23. On behalf of the Appellants it has been contended that the prosecution has failed to prove the motive for the aliened occurrence. It is well known that it is not necessary for the prosecution to allege any motive against the accused for the commission of any offence. However, ii Is equally well settled that if the prosecution alleges any motive it is necessary for it to prove the same. In this connection a reference may be made to the evidence of P.W. 3 who has stated that about one year prior to the alleged occurrence there was a dispute between the deceased and Appellant, Sandip Kumar Sharma. However, he has admitted that the Appellants and the informant''s family members were not only neighbours but on good terms inasmuch as they used to call the mother of the deceased as Chachi, the deceased used to call the mother of the Appellants as Tai. It has also come into the evidence that parties were on visiting terms with each other. Under this circumstance this motive as alleged by the prosecution does not appear to be sufficient. P.W. 12 is the informant. He has given another story. According to him there was a dispute between the deceased end the accused about 1-1/2 years before the alleged occurrence which has taken place on a train. This, however is not sufficient motive for taking the revenge 1-1/2 years after this dispute.

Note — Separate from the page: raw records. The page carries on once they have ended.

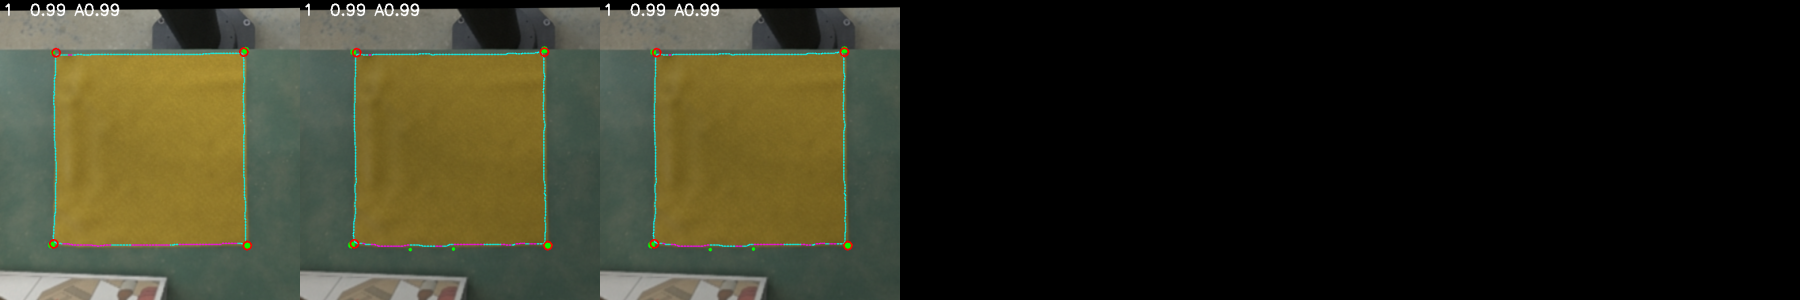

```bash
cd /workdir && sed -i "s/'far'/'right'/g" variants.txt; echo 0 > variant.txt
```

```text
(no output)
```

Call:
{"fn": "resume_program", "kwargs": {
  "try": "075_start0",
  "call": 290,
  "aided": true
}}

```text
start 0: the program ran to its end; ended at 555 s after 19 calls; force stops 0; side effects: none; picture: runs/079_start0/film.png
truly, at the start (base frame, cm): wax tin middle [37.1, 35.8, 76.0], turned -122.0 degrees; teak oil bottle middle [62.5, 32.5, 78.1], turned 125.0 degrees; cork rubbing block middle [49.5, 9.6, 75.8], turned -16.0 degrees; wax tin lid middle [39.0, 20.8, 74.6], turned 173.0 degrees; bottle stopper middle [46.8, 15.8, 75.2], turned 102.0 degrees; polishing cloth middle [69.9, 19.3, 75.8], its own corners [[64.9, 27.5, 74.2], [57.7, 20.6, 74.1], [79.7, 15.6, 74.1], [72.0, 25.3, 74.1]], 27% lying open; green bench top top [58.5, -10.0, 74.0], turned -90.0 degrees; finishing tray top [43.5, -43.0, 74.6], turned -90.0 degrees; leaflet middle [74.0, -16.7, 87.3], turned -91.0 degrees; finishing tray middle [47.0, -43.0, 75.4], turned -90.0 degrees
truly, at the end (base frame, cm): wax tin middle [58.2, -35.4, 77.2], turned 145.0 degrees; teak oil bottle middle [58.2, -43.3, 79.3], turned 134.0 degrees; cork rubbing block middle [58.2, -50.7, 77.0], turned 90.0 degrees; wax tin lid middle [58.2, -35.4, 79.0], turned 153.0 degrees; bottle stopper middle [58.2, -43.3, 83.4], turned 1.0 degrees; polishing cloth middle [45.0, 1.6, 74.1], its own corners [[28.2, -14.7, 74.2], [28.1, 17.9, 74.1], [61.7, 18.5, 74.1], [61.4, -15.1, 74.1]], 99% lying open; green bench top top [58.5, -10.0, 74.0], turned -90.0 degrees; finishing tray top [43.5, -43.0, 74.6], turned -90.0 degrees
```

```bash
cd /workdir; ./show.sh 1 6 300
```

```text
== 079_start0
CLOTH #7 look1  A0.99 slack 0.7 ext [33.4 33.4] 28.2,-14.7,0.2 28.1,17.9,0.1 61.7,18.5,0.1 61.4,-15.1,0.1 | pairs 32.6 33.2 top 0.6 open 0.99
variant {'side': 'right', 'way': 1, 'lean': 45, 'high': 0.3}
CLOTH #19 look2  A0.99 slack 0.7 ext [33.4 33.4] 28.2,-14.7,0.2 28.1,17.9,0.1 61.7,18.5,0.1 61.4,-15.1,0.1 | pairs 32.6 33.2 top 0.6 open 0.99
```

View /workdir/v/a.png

P.W. 11 has come forward with another motive. According to her, Appellant, Sandip Kumar Sharma had committed the theft of suitcase of the deceased in respect of which a case was instituted whose papers were shown to the Investigating Officer. The I.O. has not said a word about the same. It thus appears that the motive alleged appear to be not correct.

24. In this connection on behalf of the Appellants my attention has been drawn to Ext. 1 which is the letter of Bhabhi of the deceased. P.W. 10 is the sister of the deceased. She had Emitted that the letter (Ext. 1) has been written by his Bhabhi. This letter is very important. It is written by one Sima wife of Dilip (P.W. 12) and the daughter-in-law of P.W. 11. This letter has been addressed to Dilip. in this letter she has stated that her family members intend to falsely implicate the family members of her Tai (present Appellants) on some allegation of theft. She has also named Dabbua who is Appellant No. 2, Sandip Kumar Sharma. According to this letter there was a scheme in the family of the informant of falsely implicating the Appellants in some faise case and Sima, daughter-in-law of P.W. 11 and wife of P.W. 12 had stated about this fact to her husband. In the end she had asked her husband to come to the house and to persuade his family members not to take any such action. This letter is very important. On the basis of this letter it has been contended that the Appellants have been falsely implicated in this case since the family members of the informant were bent upon falsely implicating the Appellants in some criminal case. The authorship of this letter is not in dispute. From this it would appear that there is great force in the submission of the learned Counsel of the Appellants that they have been falsely implicated in this case and. that the alleged occurrence had taken place somewhere else. Even P.W. 13 has admitted that at one point of time he had assulted the deceased in the course of gambling. According to the Appellants the deceased was habituated to gambling and he might have been assaulted in the course of any such gambling.

25. From the detailed discussions made above I am of the opinion that the prosecution has failed to prove its case beyond all reasonable doubts. I am also of the opinion that the prosecution has failed to prove the charges framed against the Appellants and, therefore, they are entitled to be acquitted.

26. With the aforesaid opinion I am returning this case to the Division Bench for proceeding in accordance with law. Let it be placed before the learned Judges of the Division Bench along with my above mentioned opinion.